I Will Tell You #79:
5 More Random Thoughts About Zombies and Other Stuff
You know, random thoughts about zombies are much like zombies chewing on fingers; you can’t stop with just a few. So, continuing from last week, here are 5 more random thoughts about zombies and stuff that’s sort of related.
Zombie? You Can’t Say That!
Hard to believe by today’s standards, but true nonetheless; the now-moribund Comics Code Authority prohibited the use of the word “zombie” in comic books, a provision that persisted as far as the late 1970s. Which was kind of odd, as comics were getting away with dropping in some PG-rated profanity at the time, but not the Z-word. Although it was apparently OK to substitute another Z-word that far fewer people knew of, but meant the same thing: “zuvembie”. Say what? At least, that was my reaction, when the Scarlet Witch used the term in an issue of The Avengers back in the day, in reference to the just-resurrected Wonder Man. Who wasn’t really a zombie at all, but actually brought back to life. Well, this bass-ackwards logic was an early example, and only one of many, that showed the CCA was pretty stupid and useless. Zombie zombie zombie! Take that, CCA.
A Little Known Fact About Me
Around the same time, when I was 14, I went out as a zombie for trick-or-treating. At least, I tried to look like a zombie. My mother had bought me this way-cool make-up kit at Toys R Us that let you make up all of these gross-looking scars, cuts, welts, etc. by mixing up this compound that you would pour into a mold and let set; when it was done, you removed them from the mold, applied them to your face or wherever with spirit gum adhesive, and colored accordingly with the supplied make-up. So I did all this on that Halloween night prior to trick-or-treating, and I think it actually looked pretty good. Until, that is, when I stepped out the door on that freezing cold night, where the cold temperatures contracted the applied scars and whatnot, which started to peel and fall off my face before I even reached the end of the street. I went from looking halfways scary to totally comical within 15 minutes, even though, when you think about it, body parts do fall off zombies, right? So I could have argued that it was all planned and was actually more realistic, but I knew better. It was pretty humiliating, and to date was my only foray into zombiedom. For the full story, see my old Halloween column here.

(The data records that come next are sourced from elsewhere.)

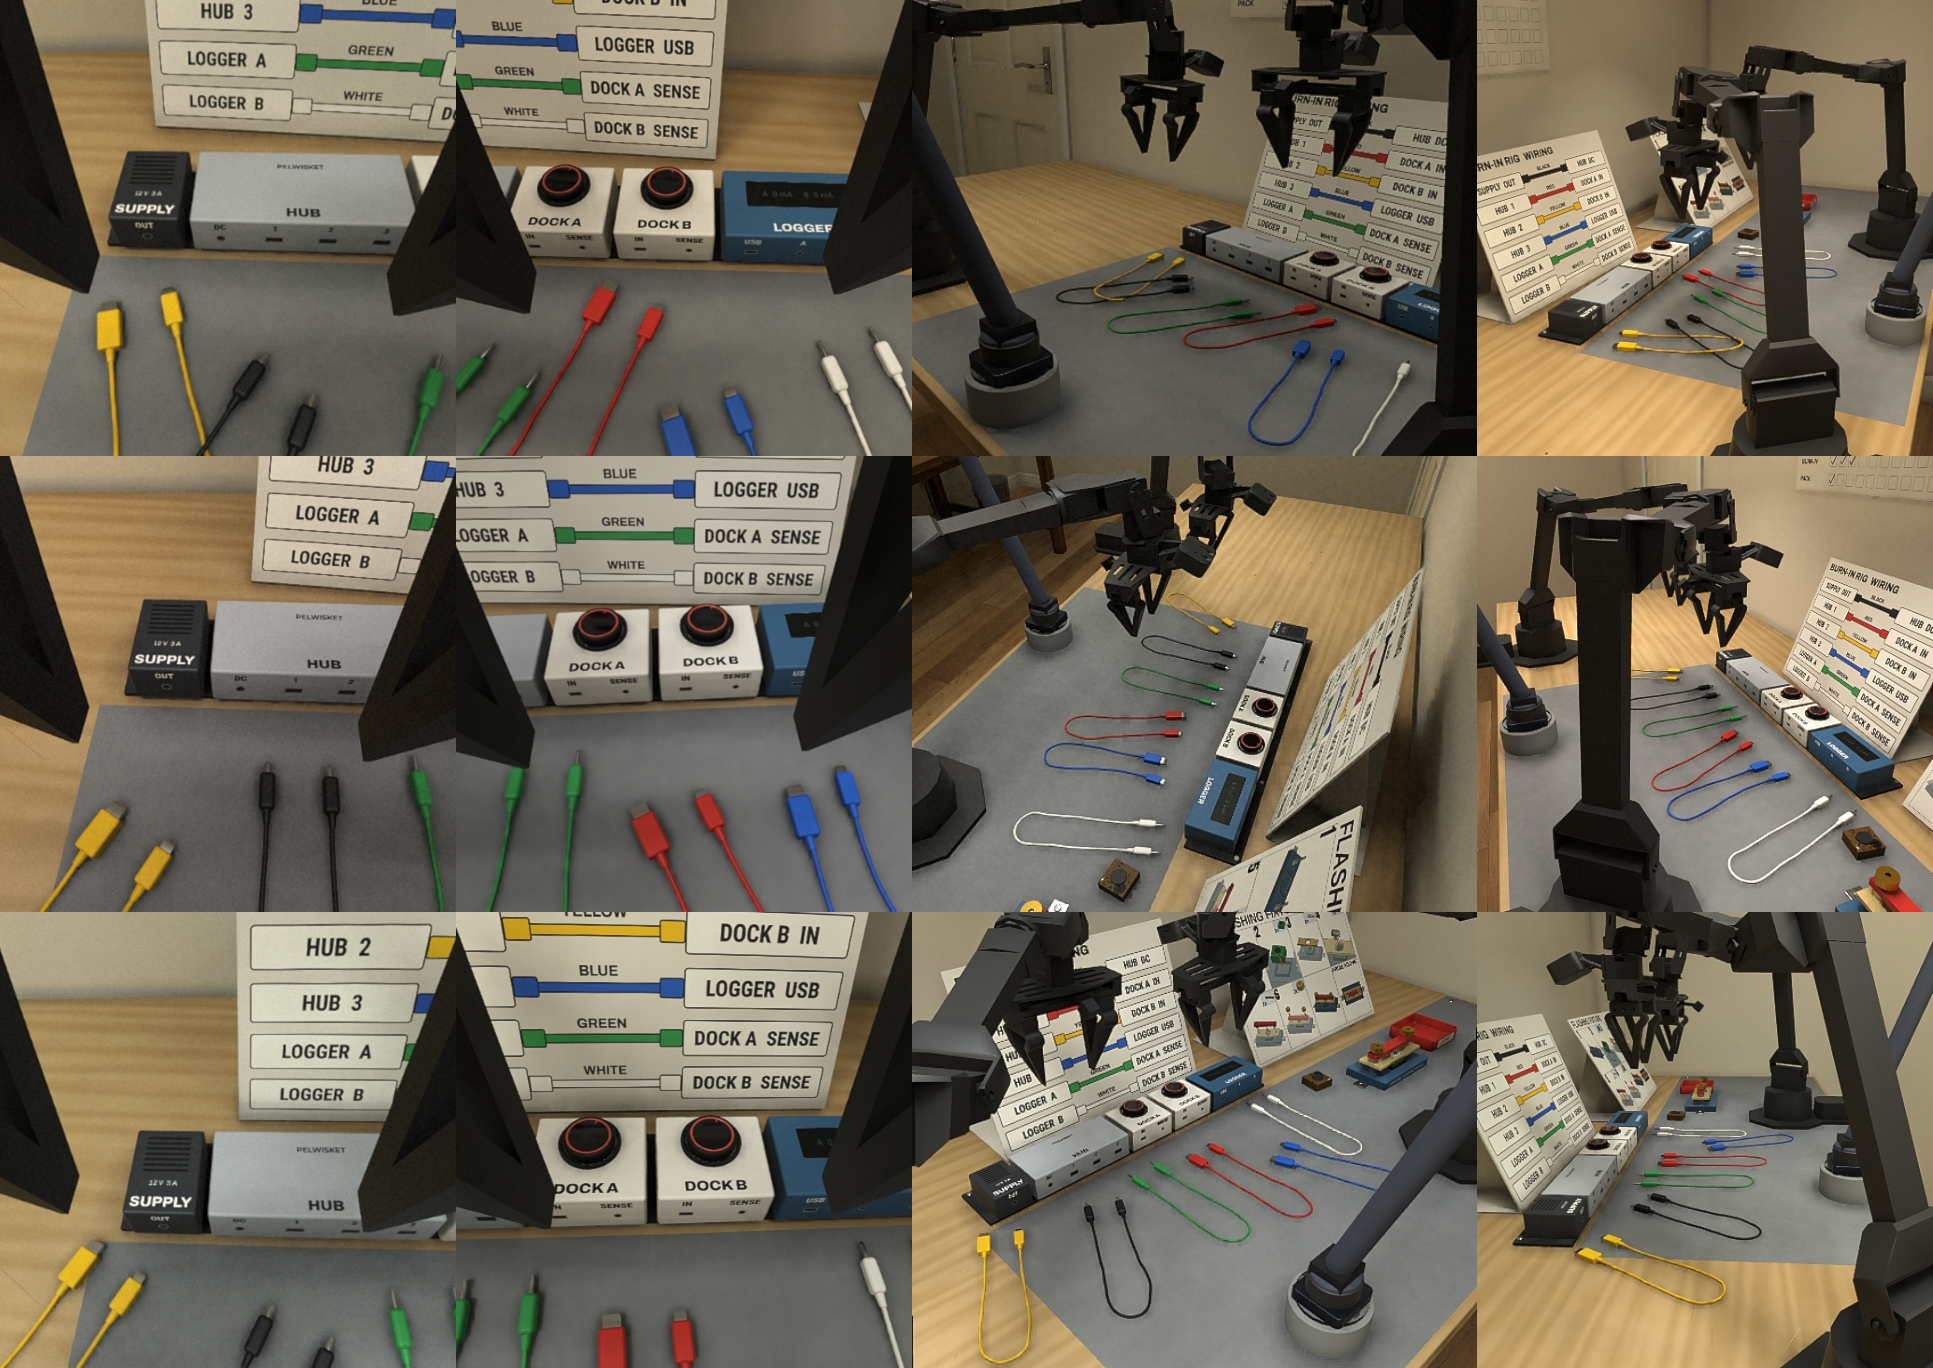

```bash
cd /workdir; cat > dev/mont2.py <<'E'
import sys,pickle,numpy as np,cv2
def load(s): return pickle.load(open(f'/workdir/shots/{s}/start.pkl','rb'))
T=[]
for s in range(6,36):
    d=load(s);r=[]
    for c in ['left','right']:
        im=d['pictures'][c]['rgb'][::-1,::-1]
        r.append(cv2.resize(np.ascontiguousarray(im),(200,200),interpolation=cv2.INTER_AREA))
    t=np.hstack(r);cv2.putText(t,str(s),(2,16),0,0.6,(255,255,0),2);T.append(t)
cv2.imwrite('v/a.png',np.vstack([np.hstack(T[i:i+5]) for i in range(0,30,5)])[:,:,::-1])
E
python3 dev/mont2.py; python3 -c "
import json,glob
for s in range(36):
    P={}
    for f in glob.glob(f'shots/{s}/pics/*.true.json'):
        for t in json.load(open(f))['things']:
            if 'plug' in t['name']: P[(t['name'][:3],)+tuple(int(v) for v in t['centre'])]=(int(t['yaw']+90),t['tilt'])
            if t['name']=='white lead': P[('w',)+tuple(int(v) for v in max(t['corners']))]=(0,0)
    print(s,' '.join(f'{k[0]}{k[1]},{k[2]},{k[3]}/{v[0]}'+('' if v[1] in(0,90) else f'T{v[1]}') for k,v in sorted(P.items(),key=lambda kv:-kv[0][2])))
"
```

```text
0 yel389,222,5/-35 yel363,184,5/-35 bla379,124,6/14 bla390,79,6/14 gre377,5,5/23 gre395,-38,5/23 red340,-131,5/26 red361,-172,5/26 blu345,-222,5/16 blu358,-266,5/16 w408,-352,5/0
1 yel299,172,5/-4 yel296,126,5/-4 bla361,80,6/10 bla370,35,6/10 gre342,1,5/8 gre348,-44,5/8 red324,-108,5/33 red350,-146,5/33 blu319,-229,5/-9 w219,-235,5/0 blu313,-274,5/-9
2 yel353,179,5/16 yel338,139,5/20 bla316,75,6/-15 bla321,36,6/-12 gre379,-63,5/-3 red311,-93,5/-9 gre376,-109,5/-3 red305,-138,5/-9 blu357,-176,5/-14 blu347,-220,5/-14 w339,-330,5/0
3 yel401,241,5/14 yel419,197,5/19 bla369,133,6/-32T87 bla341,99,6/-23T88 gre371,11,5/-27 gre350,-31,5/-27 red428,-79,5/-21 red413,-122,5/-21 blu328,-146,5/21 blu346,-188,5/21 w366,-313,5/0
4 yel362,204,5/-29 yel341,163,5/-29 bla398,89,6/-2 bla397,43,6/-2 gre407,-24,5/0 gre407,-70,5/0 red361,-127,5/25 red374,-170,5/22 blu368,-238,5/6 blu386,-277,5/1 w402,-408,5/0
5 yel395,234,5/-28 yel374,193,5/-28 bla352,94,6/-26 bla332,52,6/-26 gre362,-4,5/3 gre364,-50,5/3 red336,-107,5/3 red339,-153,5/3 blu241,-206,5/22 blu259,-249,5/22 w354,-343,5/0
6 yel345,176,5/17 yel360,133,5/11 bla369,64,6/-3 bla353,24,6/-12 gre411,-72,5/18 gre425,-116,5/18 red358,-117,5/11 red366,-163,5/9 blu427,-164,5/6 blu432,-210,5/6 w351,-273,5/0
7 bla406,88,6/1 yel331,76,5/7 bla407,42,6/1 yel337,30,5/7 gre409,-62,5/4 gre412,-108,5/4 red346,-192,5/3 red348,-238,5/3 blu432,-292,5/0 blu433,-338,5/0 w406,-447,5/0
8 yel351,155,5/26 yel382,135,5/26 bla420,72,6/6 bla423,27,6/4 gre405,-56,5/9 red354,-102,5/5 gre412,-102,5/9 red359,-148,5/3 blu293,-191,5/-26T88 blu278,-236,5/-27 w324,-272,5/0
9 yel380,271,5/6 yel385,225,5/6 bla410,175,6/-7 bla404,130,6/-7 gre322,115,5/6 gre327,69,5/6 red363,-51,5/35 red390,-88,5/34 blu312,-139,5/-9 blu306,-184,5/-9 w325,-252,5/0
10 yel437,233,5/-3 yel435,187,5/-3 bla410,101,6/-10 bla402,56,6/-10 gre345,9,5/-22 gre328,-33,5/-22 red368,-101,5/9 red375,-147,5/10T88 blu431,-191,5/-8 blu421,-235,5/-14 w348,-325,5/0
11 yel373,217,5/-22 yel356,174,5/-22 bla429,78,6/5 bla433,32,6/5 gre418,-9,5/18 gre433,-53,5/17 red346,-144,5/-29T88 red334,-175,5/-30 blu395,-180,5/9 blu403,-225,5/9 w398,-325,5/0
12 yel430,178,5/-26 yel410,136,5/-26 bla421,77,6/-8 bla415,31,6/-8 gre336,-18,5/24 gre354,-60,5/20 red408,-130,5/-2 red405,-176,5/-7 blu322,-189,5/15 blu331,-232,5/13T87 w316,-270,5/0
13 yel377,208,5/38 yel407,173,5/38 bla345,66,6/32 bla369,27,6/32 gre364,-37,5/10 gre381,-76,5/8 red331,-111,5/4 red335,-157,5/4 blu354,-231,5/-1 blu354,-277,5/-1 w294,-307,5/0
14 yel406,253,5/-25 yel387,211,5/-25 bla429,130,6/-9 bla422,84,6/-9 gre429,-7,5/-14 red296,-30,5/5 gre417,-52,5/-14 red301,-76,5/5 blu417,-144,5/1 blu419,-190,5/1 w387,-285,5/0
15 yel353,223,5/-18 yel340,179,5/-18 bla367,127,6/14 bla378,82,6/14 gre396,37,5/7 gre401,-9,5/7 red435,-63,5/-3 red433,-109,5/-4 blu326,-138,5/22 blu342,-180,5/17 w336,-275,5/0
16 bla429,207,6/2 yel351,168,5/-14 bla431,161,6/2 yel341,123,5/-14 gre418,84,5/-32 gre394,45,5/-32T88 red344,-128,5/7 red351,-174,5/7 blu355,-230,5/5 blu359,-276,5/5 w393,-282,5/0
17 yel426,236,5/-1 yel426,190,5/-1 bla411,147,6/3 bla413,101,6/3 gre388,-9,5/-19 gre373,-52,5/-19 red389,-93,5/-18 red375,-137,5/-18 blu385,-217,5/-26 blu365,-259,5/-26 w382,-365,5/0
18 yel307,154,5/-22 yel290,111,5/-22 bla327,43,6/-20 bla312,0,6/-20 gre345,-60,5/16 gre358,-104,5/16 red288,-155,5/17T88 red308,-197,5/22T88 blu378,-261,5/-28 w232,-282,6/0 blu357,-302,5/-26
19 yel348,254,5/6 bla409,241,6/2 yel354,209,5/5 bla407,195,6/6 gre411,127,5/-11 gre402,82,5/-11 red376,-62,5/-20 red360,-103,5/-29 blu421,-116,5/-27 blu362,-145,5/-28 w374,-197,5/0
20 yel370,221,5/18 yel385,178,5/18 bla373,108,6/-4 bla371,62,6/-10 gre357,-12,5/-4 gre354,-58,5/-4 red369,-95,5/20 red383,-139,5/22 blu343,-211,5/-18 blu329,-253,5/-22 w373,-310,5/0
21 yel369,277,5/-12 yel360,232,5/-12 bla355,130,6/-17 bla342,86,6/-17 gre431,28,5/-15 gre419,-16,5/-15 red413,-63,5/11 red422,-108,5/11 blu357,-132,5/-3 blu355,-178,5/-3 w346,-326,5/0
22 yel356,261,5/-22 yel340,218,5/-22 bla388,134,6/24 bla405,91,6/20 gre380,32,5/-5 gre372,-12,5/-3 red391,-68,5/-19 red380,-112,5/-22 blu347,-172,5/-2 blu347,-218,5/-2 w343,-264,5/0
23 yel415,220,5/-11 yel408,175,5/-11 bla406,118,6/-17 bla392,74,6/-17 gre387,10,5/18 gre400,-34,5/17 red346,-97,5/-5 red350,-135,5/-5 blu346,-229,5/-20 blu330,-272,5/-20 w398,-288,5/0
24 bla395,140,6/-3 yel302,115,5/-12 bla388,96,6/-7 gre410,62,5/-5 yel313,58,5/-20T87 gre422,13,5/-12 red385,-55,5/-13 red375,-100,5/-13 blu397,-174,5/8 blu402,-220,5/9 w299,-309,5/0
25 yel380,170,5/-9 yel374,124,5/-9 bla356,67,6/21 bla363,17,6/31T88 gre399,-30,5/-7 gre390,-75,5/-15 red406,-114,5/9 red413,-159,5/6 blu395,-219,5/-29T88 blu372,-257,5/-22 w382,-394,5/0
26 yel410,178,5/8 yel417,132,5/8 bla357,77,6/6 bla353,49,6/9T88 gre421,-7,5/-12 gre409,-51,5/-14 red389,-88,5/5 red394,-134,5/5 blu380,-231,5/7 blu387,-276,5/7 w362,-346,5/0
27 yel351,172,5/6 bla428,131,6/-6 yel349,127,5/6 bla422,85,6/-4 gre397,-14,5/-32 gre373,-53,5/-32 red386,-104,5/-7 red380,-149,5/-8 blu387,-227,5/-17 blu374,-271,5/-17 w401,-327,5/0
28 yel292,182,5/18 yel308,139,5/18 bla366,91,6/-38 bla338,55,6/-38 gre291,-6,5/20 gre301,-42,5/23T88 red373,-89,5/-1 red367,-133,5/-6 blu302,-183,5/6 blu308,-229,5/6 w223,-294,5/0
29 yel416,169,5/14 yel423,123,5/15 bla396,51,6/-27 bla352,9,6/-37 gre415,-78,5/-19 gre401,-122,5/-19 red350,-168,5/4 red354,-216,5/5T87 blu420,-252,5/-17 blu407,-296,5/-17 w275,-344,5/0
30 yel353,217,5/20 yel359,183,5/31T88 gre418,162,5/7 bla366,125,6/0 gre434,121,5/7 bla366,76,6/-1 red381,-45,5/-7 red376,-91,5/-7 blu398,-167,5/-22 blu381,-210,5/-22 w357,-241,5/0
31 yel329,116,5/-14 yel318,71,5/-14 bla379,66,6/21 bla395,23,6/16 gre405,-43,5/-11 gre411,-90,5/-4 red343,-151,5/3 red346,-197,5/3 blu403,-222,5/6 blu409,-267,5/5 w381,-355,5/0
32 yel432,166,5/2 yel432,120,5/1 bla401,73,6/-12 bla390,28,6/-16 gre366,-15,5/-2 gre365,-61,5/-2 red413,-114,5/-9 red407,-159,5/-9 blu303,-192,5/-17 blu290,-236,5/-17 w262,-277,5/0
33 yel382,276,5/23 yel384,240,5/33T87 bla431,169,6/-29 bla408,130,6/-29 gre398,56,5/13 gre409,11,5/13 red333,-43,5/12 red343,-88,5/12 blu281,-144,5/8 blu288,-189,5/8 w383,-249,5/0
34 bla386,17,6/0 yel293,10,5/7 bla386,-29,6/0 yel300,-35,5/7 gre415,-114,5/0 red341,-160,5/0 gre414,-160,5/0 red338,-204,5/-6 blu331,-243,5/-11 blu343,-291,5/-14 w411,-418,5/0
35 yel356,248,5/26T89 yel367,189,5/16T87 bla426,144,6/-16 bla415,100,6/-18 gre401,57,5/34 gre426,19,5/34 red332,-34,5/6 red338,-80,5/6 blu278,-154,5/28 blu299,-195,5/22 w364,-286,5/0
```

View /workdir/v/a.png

Marvel Zombies Re-Imagined
During the 1980s, to be called a Marvel Zombie was not a compliment. It was instead meant as a slam to fans who purportedly bought every Marvel comic, and only Marvel comics, no matter how good or bad they were, whether they read them or not, simply because they were Marvel comics. Of course, like a zombie, the term was resurrected a few years ago when Robert Kirkman took on the first Marvel Zombies mini-series, which expounded on the stories of the zombified Marvel characters first created by Mark Millar and seen in Ultimate Fantastic Four. And because of the popularity of this series, the phrase has been successfully rebooted and is now seen as a good thing. By most people, anyway; I have a long memory. And I hated Kirkman’s series.
Another Little Known Fact About Me
I also hate George Romero’s Dawn of the Dead. Hate it hate it hate it. Why, you ask? I will tell you, although the full story is best told in its own column, which I’ll do at some point, if anyone’s interested. I was 17 and in high school when I saw this movie at a midnight theater showing. It was a time where every adult I knew was constantly telling me that hard work and diligence pays off, and a time where a few jerkwads in school who clearly didn’t think this way were trying to make my life miserable. Dawn of the Dead told the story, of these four responsible adults working hard to make a safe haven for themselves, only to have a bunch of jerkwads step in and take it all away. This bugged the crap out of me at the time, sending the exact opposite message that I really needed to hear. It isn’t fair to the movie itself, I realize, but nonetheless, I can’t watch without remembering how it made me feel back in the day. So I don’t.
So What’s Next?
George Romero established the modern day template for zombies 45 years ago, and since then in pretty much every story, zombies are slow-moving flesh-eaters who can be put down only with massive head trauma. Nothing wrong with that; it works for me and just about everyone else. But, one has to ask: what’s next? Is it always going to be this way, or will someone else step forward with a new movie or TV show or comic that will revolutionize the genre once again? You listening, JJ Abrams? David Fincher? Quentin Tarantino?
OK, that’s five. But wait; I thought of one more! Time for a bonus round! So:
Yet Another Little Known Fact About Me
I fist-bumped Rob Zombie during San Diego Comic-Con last summer.